A voltaic cell consists of a strip of cadmium metal in a solution of \(\mathrm{Cd}\left(\mathrm{NO}_{3}\right)_{2}\) in one beaker, and in the other beaker a platinum electrode is immersed in a NaCl solution, with \(\mathrm{Cl}_{2}\) gas bubbled around the electrode. A salt bridge connects the two beakers. (a) Which electrode serves as the anode, and which as the cathode? (b) Does the Cd electrode gain or lose mass as the cell reaction proceeds? (c) Write the equation for the overall cell reaction. (d) What is the emf generated by the cell under standard conditions?

Short Answer

Expert verified
The anode is the cadmium electrode, and the cathode is the platinum electrode. The Cd electrode loses mass as the cell reaction proceeds. The overall cell reaction is \( Cd + Cl_2 \rightarrow Cd^{2+} + 2Cl^-\). The emf generated by the cell under standard conditions is +1.76V.

Step by step solution

01

(Step 1: Determine Half-Reactions)

We need to identify the two half-reactions occurring in the cell. In the first beaker, we have the cadmium half-reaction, which can be written as: \( Cd^{2+} + 2e^- \leftrightarrow Cd \) In the second beaker, we have the chlorine half-reaction: \( Cl_2 + 2e^- \leftrightarrow 2Cl^- \)
02

(Step 2: Determine the Anode and Cathode)

Recall that the anode is the electrode where oxidation occurs, whereas the cathode is the electrode where reduction occurs. We need to determine which of the two half-reactions is the oxidation half-reaction and which one is the reduction half-reaction. As a general rule, half-reactions with a more positive electrode potential (or reduction potential) will proceed as reductions in an electrochemical cell. For this problem, standard electrode potentials must be consulted (often available in a textbook or online references). We see that the electrode potential for the Cd half-reaction is \( -0.40V \) and for the Cl half-reaction is \( +1.36V \). Therefore, the Cl half-reaction will proceed as a reduction, making the platinum electrode the cathode, and the Cd half-reaction will proceed as an oxidation, making the cadmium electrode the anode.
03

(Step 3: Determine whether the Cd electrode gains or loses mass)

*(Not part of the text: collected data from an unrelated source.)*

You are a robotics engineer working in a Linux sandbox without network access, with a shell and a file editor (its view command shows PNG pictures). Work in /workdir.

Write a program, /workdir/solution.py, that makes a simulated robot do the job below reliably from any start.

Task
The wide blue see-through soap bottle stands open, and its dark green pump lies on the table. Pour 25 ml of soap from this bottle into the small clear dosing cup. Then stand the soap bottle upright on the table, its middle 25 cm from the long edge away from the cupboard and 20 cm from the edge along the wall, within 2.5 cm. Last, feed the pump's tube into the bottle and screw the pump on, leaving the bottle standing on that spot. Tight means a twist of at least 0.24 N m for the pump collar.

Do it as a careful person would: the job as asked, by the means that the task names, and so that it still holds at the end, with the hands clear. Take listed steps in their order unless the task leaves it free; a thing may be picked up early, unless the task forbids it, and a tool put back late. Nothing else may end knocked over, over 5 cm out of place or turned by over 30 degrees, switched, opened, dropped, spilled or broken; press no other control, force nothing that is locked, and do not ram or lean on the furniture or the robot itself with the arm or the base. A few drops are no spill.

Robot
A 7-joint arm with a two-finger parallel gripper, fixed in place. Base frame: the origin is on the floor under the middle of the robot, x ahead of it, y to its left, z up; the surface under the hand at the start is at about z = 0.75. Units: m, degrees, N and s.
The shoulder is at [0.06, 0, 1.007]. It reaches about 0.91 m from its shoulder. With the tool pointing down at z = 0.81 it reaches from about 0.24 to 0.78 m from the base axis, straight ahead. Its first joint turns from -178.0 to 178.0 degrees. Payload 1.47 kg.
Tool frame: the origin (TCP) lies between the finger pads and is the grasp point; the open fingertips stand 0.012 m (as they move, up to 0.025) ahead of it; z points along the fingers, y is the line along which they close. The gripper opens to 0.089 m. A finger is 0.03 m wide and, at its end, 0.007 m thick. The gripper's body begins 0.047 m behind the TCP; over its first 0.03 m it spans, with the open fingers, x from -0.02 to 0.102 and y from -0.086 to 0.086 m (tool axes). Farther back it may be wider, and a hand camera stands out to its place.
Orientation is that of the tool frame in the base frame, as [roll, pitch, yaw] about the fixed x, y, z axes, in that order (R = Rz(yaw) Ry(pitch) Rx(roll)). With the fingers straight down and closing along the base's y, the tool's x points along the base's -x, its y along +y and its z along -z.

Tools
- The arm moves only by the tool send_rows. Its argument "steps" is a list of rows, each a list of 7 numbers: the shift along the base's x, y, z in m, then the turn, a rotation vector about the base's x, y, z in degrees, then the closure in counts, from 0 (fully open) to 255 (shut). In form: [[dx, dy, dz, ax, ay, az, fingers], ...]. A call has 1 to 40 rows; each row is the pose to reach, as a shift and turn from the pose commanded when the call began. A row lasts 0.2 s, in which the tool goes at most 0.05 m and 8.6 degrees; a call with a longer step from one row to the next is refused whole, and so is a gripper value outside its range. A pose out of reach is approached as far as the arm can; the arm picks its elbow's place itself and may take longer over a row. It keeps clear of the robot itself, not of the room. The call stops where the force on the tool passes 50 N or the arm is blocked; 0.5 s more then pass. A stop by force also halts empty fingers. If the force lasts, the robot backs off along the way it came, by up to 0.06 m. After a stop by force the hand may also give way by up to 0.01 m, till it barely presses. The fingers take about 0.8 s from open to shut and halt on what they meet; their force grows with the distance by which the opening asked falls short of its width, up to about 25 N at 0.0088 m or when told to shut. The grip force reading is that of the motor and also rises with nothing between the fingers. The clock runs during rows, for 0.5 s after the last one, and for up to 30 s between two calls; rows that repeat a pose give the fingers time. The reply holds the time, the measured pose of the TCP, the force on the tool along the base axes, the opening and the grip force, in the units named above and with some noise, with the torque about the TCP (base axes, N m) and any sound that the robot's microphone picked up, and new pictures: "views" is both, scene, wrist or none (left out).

Since the Cd half-reaction is an oxidation, the Cd metal will lose electrons and turn into \( Cd^{2+} \) ions. As a result, the Cd electrode will lose mass as the cell reaction proceeds.
04

(Step 4: Write the overall cell reaction)

Now that we have the anode and cathode half-reactions, we can combine them to find the overall cell reaction. At the anode (oxidation), the Cd half-reaction can be written as: \( Cd \rightarrow Cd^{2+} + 2e^- \) (oxidation half-reaction) At the cathode (reduction), the Cl half-reaction can be written as: \( Cl_2 + 2e^- \rightarrow 2Cl^- \) (reduction half-reaction) Adding the two half-reactions together gives the overall cell reaction: \( Cd + Cl_2 \rightarrow Cd^{2+} + 2Cl^- \)
05

(Step 5: Determine the cell potential (emf) under standard conditions)

To calculate the cell potential (emf), subtract the standard electrode potential of the anode from the standard electrode potential of the cathode: \( E_{cell} = E_{cathode} - E_{anode} \) \( E_{cell} = (+1.36V) - (-0.40V) \) \( E_{cell} = +1.76V \) Therefore, the emf generated by the cell under standard conditions is +1.76V.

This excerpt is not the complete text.